Even more disturbing, both Palestinian and Israeli youth who saw the most violence were significantly more likely to slap, choke, punch, beat, or threaten others of their own groups with a gun or a knife. For example, 51 percent of youth at the lowest levels of violence exposure reported having committed at least one of those acts during the past year versus 71 percent of youth at the highest levels of violence exposure.

"The results show that Palestinian children in particular are seeing extraordinary amounts of very disturbing violence in their daily lives, and the more they are exposed to violence, the more anxiety they experience and the more aggressively they behave," said ISR psychologist Eric Dubow, who along with Paul Boxer of Rutgers University is a co-principal investigator of the project.

The study was funded by the National Institute of Child Health and Development and the Fogarty Center for International Studies and is a collaboration between the ISR, Hebrew University of Jerusalem, and the Palestinian Center for Policy and Survey Research in Ramallah.

The researchers also showed that the relation between exposure and aggression and anxiety is not due to other characteristics of the youth or family. And although exposure to war-related violence seemed to stimulate more family and community violence as well, analyses showed that the effects on symptoms of post-traumatic stress and on aggressive behavior were a direct result of exposure to war-related violence.

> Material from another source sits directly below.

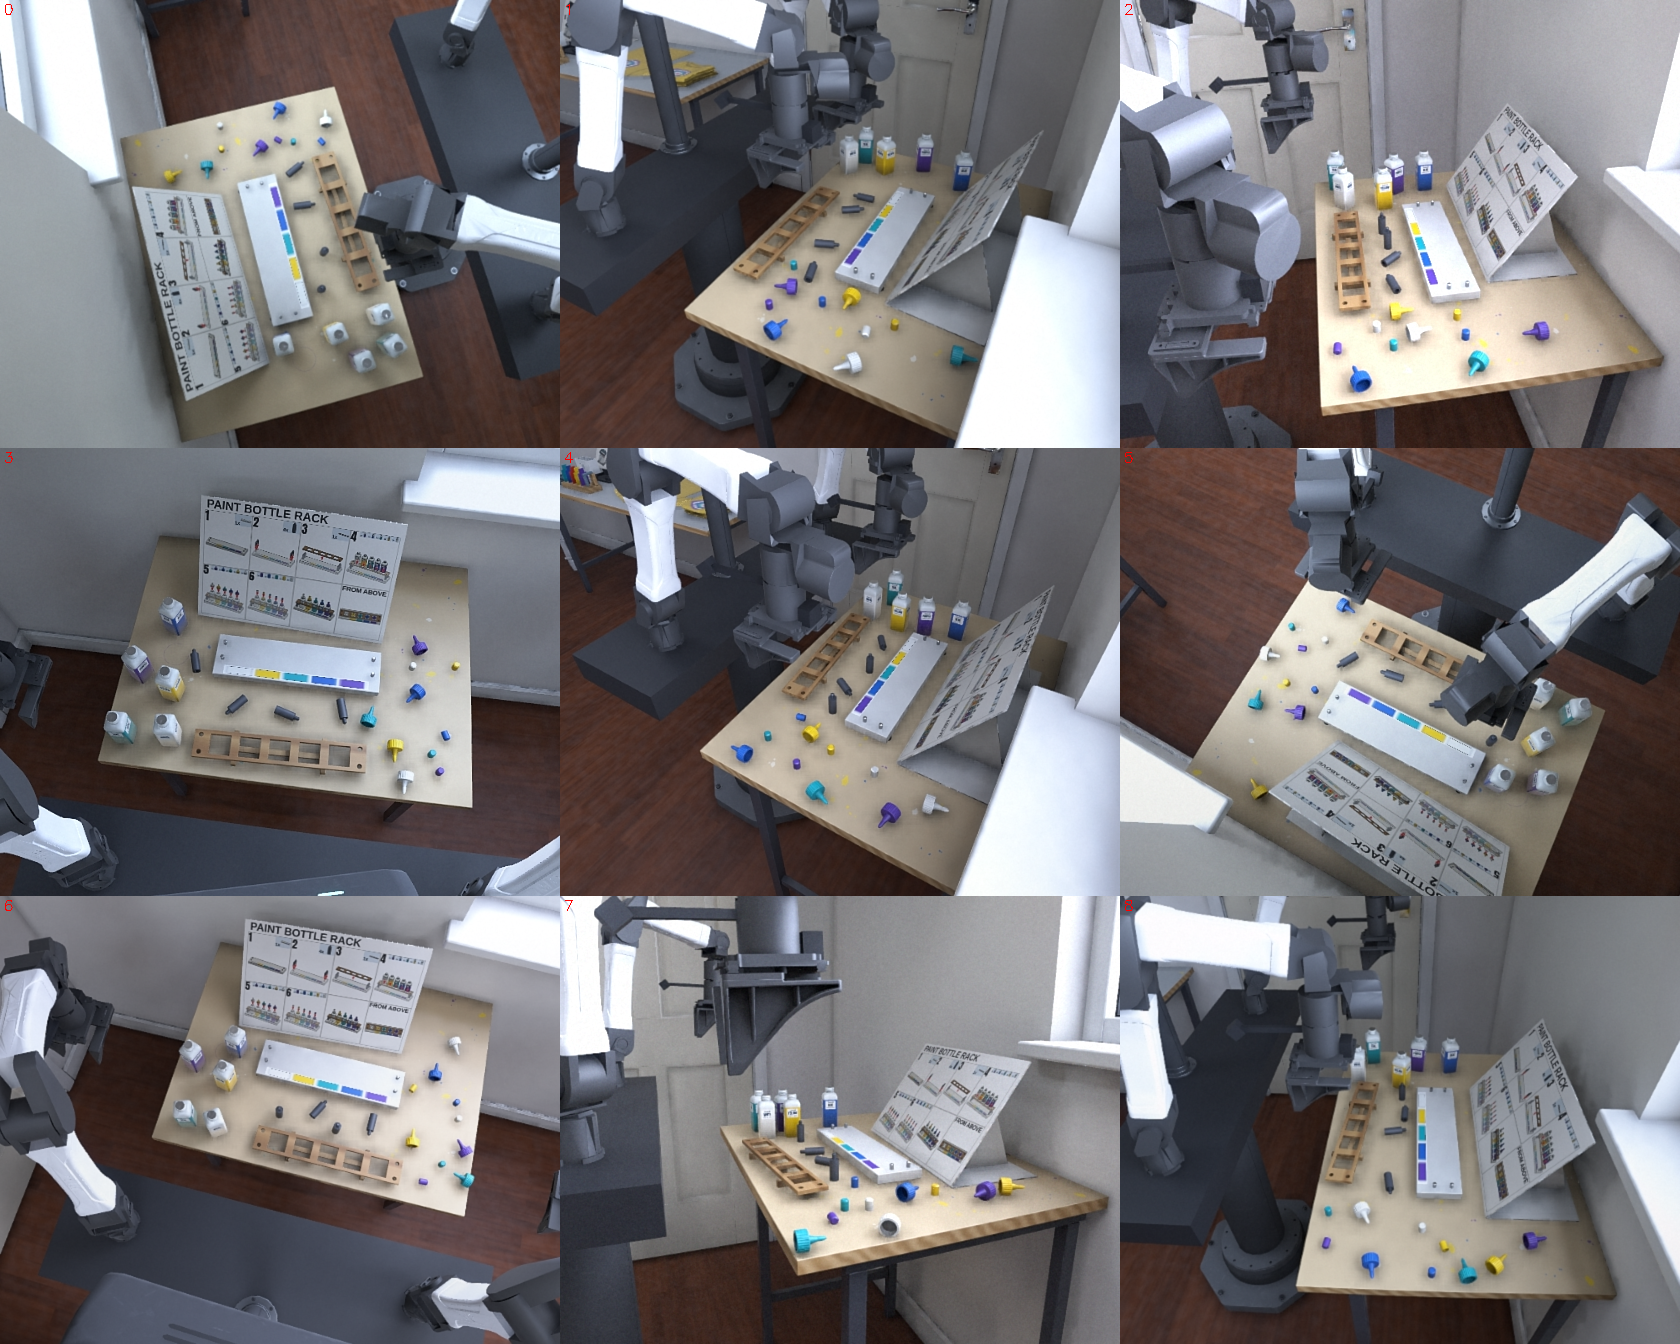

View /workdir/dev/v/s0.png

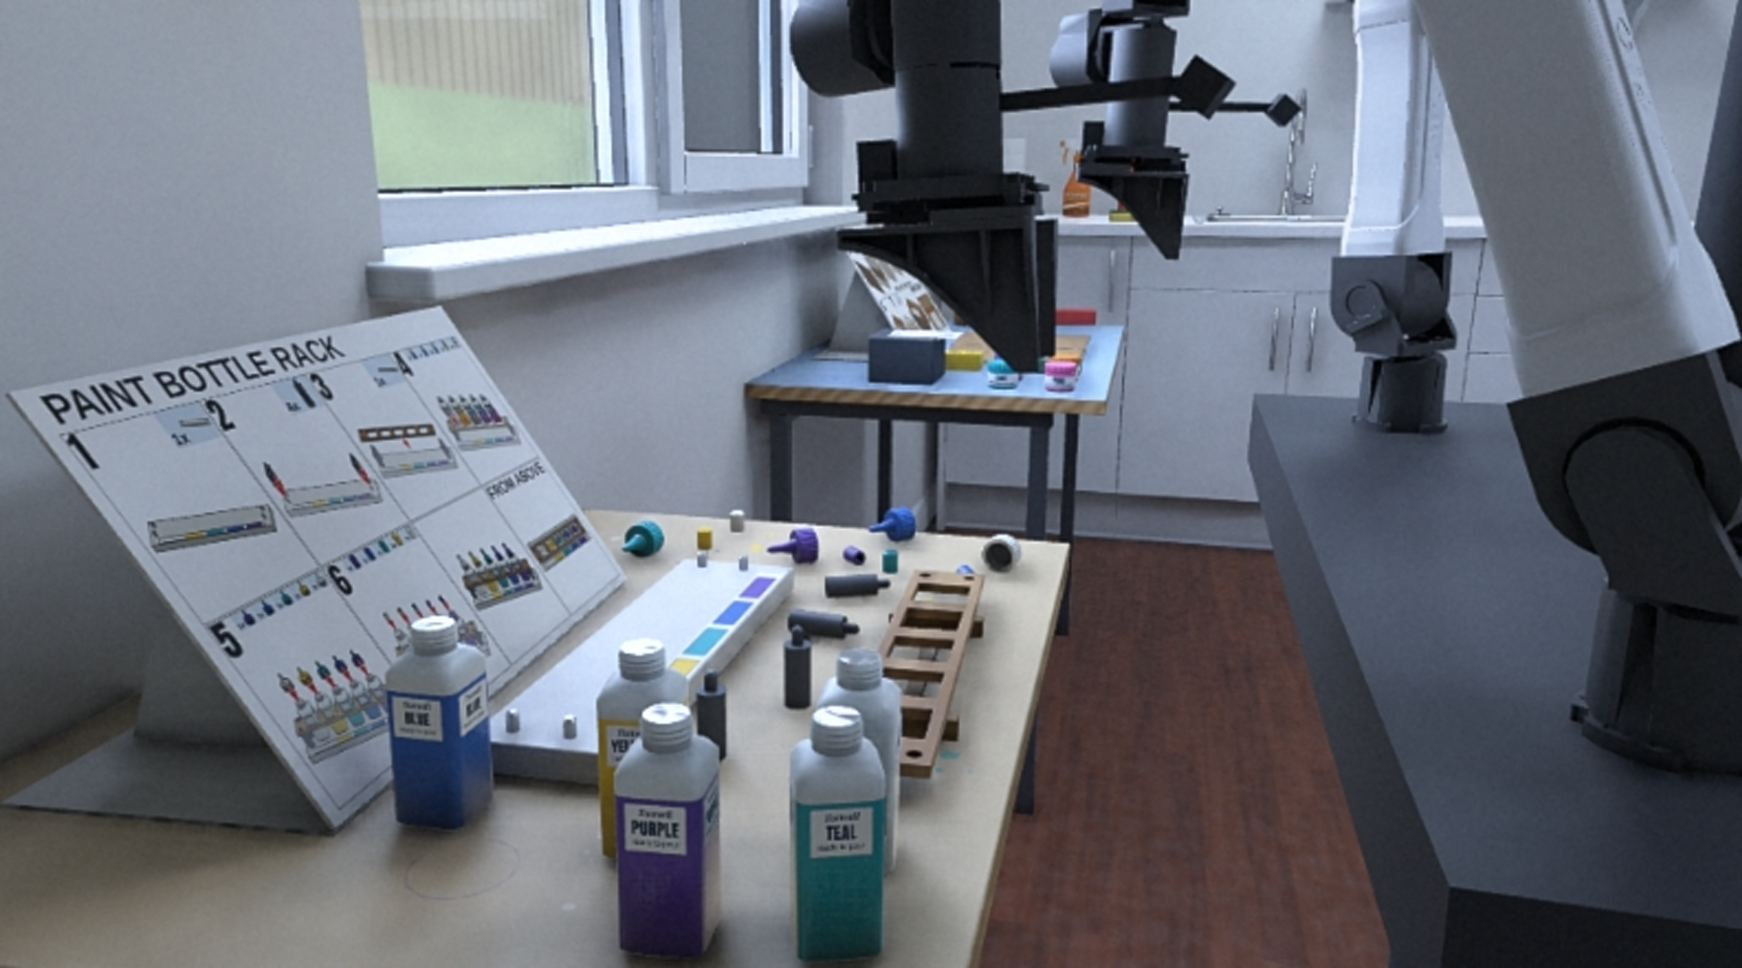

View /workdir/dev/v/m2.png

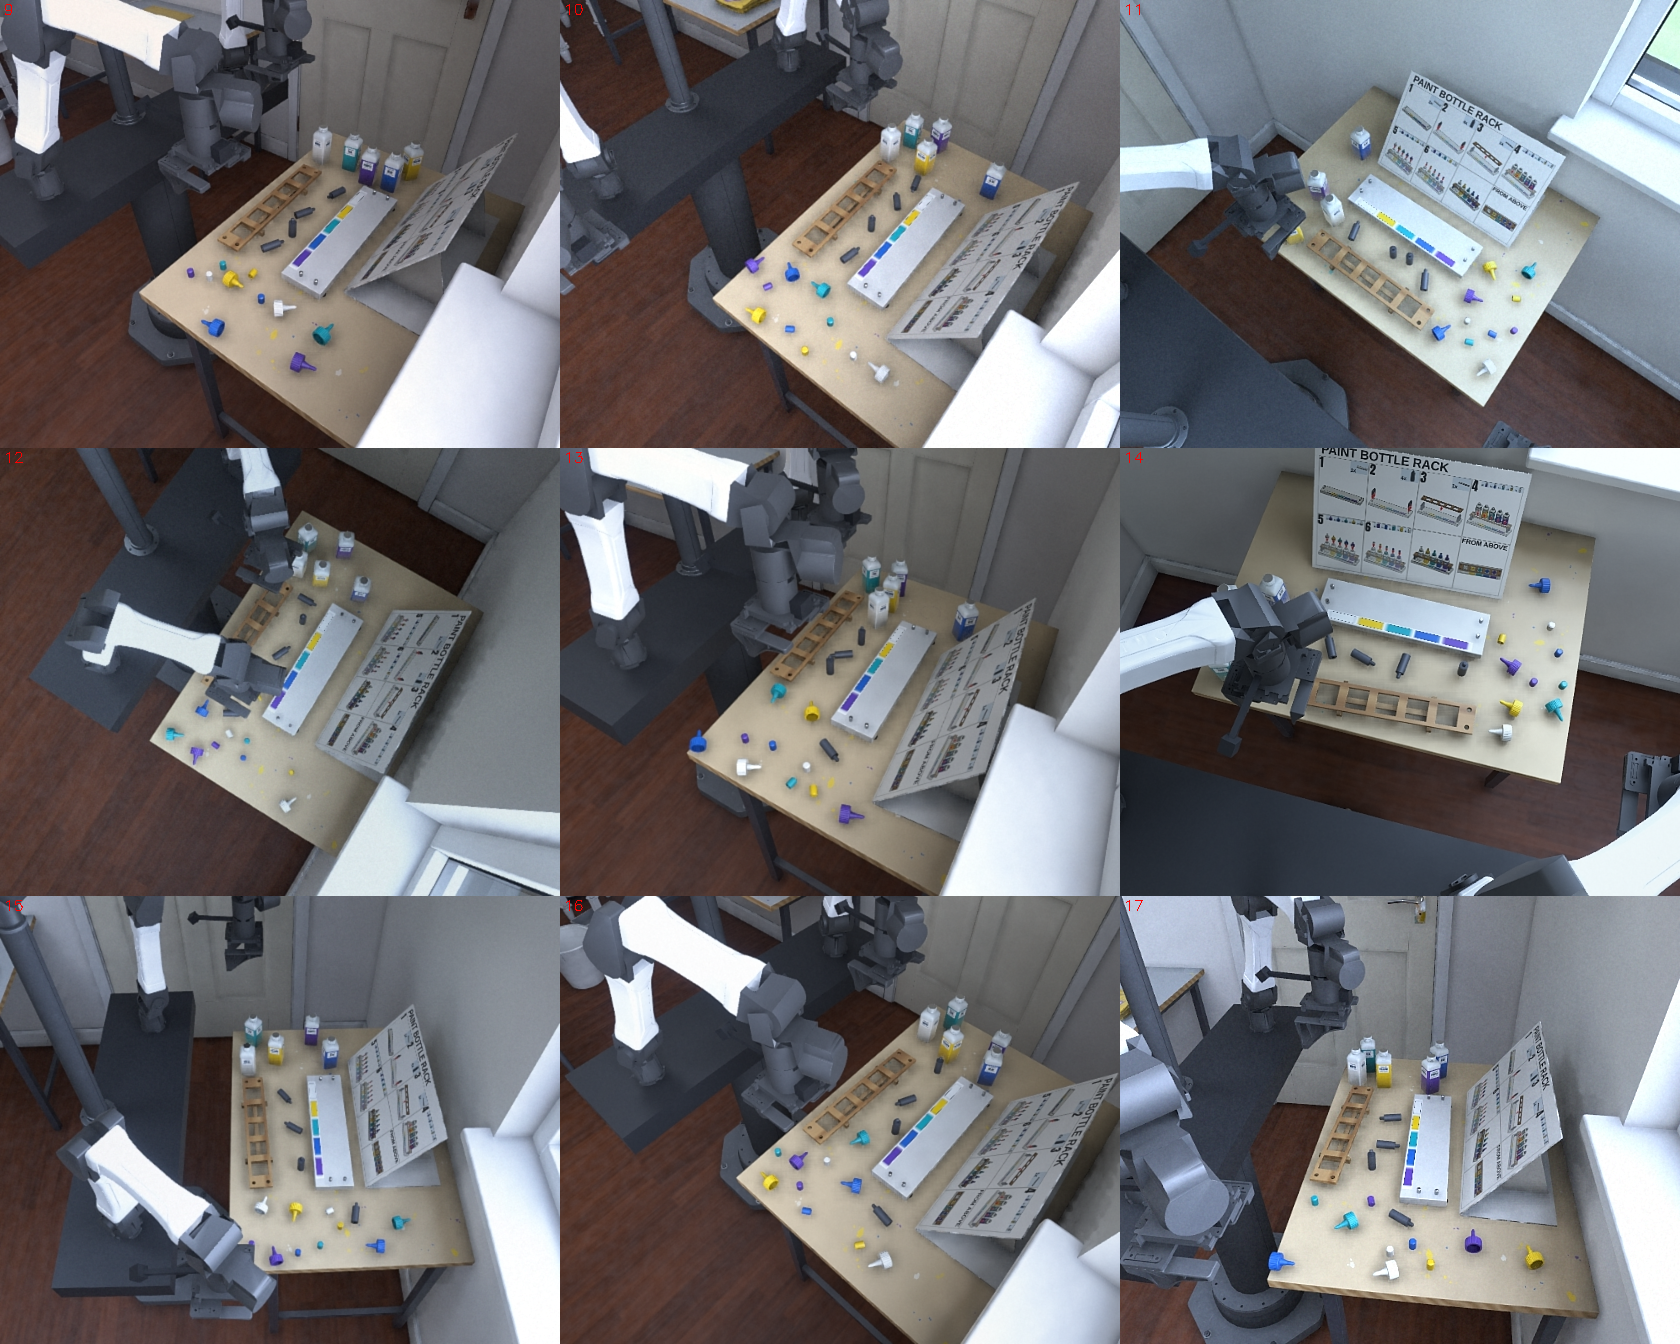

"Because of the sophisticated sampling and interviewing techniques used by our collaborators — Khalil Shikaki at the Palestinian Center and Simha Landau at Hebrew University, we believe that this is the most accurate data every collected on this topic anywhere in the world," said Huesmann, who was recently appointed to the U.S. National Academy of Science, Institute of Medicine Forum on Global Violence.

"Given the accumulated scientific evidence showing that exposure to violence stimulates aggression, some of these results are not surprising," Huesmann said. "However, it is not well known that exposure to war violence committed against your own group by another group increases your aggressive behavior toward members of your own group.

"The truth is that violence is a contagious disease just like smallpox and typhoid, and children are particularly susceptible to catching it. In the Mideast, violence has reached epidemic proportions among children, and most of them are infected. The scar tissue from these infections may never go away, but new infections among children could be reduced if the Israelis and Arabs could only settle their conflict. Knowledge of the devastating psychological impact of violence on their children should be an added incentive for them to settle the conflict."